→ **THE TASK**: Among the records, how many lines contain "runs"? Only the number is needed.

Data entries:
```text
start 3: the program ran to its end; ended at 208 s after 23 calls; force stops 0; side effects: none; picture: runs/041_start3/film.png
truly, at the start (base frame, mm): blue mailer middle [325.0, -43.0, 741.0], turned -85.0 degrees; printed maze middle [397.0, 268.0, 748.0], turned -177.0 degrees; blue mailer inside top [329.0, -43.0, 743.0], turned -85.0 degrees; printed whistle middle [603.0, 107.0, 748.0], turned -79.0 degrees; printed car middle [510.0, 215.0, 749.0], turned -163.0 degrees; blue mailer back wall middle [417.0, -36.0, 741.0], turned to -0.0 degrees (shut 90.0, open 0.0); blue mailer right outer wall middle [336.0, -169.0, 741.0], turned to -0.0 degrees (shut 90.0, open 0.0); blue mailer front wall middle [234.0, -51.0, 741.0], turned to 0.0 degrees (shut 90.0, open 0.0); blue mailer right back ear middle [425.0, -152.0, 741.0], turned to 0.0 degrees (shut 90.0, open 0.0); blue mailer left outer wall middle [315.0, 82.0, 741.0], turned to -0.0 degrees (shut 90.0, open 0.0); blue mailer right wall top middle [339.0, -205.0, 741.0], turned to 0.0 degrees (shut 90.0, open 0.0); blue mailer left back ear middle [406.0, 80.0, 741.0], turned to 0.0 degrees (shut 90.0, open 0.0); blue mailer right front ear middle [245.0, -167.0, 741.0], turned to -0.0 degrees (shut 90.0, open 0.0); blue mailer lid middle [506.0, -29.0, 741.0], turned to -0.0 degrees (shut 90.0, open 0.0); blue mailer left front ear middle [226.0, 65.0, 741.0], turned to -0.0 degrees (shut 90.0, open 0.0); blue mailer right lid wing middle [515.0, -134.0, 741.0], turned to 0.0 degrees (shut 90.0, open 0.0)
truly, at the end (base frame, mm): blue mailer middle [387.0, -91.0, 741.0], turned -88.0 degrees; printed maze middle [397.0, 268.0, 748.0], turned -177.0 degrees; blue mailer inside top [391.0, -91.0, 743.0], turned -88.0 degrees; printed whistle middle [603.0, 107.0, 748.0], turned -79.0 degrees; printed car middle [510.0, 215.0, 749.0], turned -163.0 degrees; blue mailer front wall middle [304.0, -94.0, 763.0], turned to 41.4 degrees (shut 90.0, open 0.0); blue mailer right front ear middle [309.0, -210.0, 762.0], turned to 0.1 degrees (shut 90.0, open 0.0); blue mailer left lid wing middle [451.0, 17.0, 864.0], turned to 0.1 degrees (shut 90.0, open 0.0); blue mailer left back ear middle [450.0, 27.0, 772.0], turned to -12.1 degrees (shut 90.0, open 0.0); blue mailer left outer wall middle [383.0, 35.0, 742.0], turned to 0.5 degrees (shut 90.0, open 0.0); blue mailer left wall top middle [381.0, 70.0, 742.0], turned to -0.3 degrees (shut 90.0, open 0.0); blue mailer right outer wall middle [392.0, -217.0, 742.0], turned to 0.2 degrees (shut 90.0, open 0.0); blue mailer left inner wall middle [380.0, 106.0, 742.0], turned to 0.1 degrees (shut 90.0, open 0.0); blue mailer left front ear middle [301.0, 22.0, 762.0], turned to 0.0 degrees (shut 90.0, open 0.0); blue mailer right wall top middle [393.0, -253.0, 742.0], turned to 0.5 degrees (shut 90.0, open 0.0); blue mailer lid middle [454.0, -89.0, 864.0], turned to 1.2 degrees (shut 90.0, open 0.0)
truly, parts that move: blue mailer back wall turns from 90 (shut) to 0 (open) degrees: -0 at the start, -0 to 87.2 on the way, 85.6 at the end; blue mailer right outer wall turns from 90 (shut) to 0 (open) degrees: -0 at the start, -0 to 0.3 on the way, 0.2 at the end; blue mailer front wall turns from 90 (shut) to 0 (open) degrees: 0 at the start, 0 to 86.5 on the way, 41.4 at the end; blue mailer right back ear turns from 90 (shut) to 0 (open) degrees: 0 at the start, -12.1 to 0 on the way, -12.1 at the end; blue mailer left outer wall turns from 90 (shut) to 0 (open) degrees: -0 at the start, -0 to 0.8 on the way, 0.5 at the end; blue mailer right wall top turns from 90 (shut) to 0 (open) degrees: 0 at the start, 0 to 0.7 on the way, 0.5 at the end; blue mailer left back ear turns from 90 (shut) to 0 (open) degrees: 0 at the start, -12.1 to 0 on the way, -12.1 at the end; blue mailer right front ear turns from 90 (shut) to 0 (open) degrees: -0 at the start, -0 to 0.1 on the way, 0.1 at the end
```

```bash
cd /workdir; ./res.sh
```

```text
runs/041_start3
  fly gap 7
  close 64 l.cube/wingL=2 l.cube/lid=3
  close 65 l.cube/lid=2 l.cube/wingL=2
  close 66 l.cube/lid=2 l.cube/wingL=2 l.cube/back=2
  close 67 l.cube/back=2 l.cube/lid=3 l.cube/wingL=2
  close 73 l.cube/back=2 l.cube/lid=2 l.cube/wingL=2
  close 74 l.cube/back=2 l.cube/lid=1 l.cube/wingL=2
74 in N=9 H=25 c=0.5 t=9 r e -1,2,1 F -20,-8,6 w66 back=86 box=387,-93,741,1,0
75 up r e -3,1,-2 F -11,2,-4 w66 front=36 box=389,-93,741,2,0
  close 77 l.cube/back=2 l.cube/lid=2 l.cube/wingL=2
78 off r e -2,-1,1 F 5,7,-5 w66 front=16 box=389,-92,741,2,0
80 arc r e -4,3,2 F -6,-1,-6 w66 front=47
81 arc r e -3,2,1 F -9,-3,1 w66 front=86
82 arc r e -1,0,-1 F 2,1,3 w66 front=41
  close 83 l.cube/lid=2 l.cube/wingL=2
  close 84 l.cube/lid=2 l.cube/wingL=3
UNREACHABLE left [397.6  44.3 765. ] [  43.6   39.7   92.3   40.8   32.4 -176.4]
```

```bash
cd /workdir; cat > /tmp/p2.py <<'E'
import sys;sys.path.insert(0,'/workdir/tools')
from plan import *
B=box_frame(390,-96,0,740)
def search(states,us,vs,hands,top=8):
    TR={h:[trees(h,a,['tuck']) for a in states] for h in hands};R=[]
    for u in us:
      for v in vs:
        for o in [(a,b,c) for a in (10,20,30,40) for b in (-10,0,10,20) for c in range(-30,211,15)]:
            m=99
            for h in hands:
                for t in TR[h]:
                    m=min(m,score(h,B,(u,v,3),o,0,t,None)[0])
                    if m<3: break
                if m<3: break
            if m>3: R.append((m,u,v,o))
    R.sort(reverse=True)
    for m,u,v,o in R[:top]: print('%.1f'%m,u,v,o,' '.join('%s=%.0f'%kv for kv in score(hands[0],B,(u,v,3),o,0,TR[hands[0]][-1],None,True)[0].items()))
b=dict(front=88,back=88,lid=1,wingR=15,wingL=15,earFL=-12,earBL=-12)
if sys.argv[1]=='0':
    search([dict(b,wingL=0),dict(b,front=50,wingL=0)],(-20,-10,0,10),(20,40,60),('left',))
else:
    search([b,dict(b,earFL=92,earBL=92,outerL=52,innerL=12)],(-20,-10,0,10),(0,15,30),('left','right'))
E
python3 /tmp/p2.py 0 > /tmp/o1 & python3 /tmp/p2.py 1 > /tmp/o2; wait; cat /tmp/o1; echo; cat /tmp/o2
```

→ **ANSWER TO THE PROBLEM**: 2